A day in the life with 3 crazy kids, thank goodness the boys are outnumbered.....
Sunday, December 30, 2012
This was a rough year. I lost my mom, my sister had open heart surgery, and my dad went to rehab. I didn't really accomplish any of the goals I set for myself (since I don't even remember what they were), but I survived so that's enough for me. I'm hoping to close the chapter on missing my mom and start the new year remembering her. During the day I'm good at remembering her, it's late at night when I'm laying in bed that I miss her the most. The kids have been asleep for hours and Brad has already started snoring and I can never fall asleep (although I feel chronically fatigued-go figure). My mind starts to wander and I think about all the good mom hugs I can remember from my childhood up until adulthood and my last mom hug. Nothing in this world compares to a mom hug, I think about that every time I hug my babies. It sounds silly but I think about her pretty feet, and the tattoo on her toe-and I miss her pretty feet. I think of random things I miss, a giggle over something I told her the kids did, and I try to picture her in my head. I tell myself I don't have to miss her because she's with me, she'll always be a part of me. I just need to believe it.
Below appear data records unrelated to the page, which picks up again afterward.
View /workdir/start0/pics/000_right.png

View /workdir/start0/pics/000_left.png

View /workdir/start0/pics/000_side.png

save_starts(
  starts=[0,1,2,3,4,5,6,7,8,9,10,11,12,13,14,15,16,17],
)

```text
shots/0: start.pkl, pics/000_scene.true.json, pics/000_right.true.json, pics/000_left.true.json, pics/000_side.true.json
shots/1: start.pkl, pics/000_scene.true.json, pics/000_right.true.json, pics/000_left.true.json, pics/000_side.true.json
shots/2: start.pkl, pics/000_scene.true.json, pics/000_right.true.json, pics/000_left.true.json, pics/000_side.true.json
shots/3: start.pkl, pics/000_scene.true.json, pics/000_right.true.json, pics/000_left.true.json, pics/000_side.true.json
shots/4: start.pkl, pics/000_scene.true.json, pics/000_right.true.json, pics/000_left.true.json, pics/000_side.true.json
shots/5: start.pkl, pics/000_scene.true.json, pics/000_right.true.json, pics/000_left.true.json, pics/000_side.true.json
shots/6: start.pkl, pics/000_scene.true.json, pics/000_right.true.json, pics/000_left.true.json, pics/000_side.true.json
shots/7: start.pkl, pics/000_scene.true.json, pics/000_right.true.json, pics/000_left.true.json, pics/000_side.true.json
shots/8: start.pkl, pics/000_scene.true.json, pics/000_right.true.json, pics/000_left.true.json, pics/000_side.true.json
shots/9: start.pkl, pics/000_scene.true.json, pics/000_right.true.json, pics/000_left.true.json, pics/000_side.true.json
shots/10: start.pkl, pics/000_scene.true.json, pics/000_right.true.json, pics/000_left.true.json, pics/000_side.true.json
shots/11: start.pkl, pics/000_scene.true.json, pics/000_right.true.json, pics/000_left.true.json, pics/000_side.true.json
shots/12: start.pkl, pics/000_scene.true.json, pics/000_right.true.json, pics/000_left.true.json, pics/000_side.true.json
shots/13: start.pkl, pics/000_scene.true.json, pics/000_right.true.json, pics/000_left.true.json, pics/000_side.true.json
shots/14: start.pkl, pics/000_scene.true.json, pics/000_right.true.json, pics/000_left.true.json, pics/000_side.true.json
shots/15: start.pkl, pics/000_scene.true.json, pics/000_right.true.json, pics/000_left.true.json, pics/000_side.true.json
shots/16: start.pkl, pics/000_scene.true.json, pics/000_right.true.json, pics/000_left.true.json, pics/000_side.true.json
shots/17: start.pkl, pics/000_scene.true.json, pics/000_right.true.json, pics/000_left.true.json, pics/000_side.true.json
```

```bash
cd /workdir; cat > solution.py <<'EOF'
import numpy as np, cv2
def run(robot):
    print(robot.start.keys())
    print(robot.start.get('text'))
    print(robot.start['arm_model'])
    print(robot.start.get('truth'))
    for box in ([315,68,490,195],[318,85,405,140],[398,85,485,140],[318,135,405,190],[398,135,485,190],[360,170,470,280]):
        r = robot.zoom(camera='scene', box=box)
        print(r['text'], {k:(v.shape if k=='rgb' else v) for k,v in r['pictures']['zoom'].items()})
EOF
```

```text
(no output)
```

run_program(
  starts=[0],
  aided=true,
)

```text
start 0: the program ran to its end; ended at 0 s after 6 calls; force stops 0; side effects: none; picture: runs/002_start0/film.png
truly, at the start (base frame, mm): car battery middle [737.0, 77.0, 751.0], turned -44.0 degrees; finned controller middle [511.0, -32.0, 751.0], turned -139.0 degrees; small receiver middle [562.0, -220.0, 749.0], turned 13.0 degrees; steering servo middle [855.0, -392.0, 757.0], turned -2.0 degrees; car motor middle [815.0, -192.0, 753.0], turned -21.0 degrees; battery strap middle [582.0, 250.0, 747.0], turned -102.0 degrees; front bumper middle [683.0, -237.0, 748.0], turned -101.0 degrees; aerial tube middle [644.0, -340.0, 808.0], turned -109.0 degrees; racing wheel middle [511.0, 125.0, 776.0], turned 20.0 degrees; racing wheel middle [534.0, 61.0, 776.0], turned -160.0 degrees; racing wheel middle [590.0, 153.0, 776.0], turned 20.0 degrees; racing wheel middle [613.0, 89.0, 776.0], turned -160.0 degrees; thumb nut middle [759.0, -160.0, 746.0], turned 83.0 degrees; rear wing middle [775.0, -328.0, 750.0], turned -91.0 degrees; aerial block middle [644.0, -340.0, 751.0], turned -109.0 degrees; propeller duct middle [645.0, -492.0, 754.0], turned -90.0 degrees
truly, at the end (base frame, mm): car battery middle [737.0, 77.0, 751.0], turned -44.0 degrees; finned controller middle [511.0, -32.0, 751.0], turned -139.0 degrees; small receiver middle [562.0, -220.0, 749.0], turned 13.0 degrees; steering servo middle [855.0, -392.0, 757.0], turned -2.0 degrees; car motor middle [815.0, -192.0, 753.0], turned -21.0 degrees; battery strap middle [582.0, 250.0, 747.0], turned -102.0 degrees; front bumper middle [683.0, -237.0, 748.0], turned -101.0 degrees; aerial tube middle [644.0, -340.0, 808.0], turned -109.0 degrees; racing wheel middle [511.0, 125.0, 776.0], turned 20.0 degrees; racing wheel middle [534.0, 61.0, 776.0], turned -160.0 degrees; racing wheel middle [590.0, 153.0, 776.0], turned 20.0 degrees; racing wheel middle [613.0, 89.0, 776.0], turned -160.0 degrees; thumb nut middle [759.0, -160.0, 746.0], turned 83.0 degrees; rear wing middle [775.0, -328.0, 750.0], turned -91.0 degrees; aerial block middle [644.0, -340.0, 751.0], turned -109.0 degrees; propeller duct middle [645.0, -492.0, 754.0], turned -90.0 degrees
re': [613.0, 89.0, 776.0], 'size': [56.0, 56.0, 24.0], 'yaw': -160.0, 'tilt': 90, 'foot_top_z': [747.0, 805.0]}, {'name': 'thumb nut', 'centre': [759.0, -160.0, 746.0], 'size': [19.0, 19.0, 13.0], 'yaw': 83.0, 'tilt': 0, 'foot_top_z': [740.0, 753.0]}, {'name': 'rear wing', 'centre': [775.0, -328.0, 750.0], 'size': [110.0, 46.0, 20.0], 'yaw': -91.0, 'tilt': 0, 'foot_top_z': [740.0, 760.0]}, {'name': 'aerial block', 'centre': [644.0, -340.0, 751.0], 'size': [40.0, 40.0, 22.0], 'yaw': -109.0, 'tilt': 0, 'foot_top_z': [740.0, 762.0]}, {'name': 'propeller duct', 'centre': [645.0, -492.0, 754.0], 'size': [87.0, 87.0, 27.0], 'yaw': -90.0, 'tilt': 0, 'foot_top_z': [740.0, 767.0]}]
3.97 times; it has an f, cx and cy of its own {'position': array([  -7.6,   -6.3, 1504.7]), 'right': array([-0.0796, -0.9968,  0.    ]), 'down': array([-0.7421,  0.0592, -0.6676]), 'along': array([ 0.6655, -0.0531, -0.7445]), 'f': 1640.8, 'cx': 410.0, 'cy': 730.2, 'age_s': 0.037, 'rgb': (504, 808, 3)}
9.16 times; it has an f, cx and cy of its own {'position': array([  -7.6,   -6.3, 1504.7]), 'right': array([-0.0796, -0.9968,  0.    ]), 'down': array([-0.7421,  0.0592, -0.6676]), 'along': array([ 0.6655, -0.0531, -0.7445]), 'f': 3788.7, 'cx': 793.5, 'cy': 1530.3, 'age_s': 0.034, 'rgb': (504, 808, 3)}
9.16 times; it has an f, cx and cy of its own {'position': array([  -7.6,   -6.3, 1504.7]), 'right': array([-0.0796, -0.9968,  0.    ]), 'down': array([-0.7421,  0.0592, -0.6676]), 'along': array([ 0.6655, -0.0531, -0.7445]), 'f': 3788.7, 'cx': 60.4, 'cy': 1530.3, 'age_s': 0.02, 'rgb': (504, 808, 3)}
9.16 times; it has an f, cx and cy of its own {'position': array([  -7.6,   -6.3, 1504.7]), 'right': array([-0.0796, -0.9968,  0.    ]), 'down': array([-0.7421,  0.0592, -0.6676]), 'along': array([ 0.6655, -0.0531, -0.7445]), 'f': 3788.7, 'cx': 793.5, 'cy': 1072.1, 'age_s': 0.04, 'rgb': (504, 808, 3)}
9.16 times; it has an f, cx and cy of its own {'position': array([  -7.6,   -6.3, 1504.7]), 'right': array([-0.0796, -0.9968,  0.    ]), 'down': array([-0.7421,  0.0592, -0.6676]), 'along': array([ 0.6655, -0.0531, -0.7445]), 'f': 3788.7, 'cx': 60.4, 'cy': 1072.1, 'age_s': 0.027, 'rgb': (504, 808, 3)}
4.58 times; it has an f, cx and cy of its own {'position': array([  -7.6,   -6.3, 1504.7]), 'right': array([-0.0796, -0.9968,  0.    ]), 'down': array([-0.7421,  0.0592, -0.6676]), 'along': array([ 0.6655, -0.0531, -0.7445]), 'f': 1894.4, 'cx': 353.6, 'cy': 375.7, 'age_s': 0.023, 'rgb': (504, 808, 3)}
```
I've decided this year to not set any goals. I just want to love my family and do whatever I need to do to be personally fulfilled-blogging, reading, photography, decorating, gardening, cooking, hopefully exercising :/ , shopping, hanging out with girlfriends. I want to read about the 12 steps, for me and for my dad. I would say I want to an awesome mom, the best wifey and friend anyone could ask for, and try to "have it all" but I know I won't so instead I'll just do my best and take it one day at a time. And try to go to bed earlier........as it is midnight now, yikes!
We are having a New Years Eve party at our house with our friends as always so crazy pictures to follow.......
Friday, December 28, 2012
I forgot to mention the best day after Christmas miracle. My work called and said the hospital was slow and I didn't need to come in so the kids and I laid down (together in my bed) and took a two and half hour nap. It was beyond magical...... and will probably never happen again.
My book- isn't it pretty!? It's fun to read posts from two years ago, so many things that I forgot about.
My book- isn't it pretty!? It's fun to read posts from two years ago, so many things that I forgot about.
Thursday, December 27, 2012
Christmas 2012
Christmas time is family time and the kiddos were super excited to hang out with both Papa's. It was fun as always to have my sister and family come visit too. We were way too spoiled on Christmas, and sickly as usual. It will take days to recover from all the excitement, food, and fun. Ben was a present opening expert this year and was excited about everything he got. Abi loved opening presents but was shy with all the attention on her. They are happy campers and have been playing non-stop with their new toys. I got an awesome present from the husband, he had this blog published into a book, so now apparently I'm an author. It's nice because I hate printing pictures and putting them into an album, so it serves as a baby book, life/family book. It is really pretty sweet, our life documented in hard back with pictures I took in my words, I love.
Santa’s Prayer on Christmas Eve
I meant to post this before Christmas, from Abi's school, kinda cute....
Santa’s Prayer on Christmas Eve
By Warren Jennings
...
The sleigh was all packed, the reindeer were fed
But Santa still knelt by the side of his bed.
“Dear Father,” he prayed “Be with me tonight. There’s so much to do and my schedule is tight. I must jump in my sleigh and streak through the sky,
Knowing full well that my reindeer can fly.
I will visit each household before the first light,
I’ll cover the world and all in one night.
With sleigh bells a-ringing, I’ll land on each roof,
Amid the soft clatter of each little hoof.
To get in the house is the difficult part, So I’ll slide down the chimney of each child’s heart. My sack will hold toys to grant all their wishes,
The supply will be endless like the loaves and the fishes.
I will fill all the stockings and not leave a track,
I’ll eat every cookie that is left for my snack.
I can do all these things, Lord, only through You!
I just need your blessing, then it’s easy to do.
All this to honor the birth of the ONE,
That was sent to redeem us, Your most Holy Son.
So, to all of my friends, least Your glory I rob,
Please Lord, remind them who gave me this job.”
Christmas morning
Cinderella doll from Papa Marc was a hit.
At Nana's for Christmas dinner
Little buddy was not very excited about getting his picture taken this year, the best I could do.
Monday, December 24, 2012
Saturday, December 22, 2012
Abi's first Nutcracker ballet
It was Grandma Vicki's and Aunt Keri's first Nutcracker ballet too. It was a fun girls outing and Abi did really good, she just got a little wiggly by the end.
Grandma Vicki got Abi a special ornament.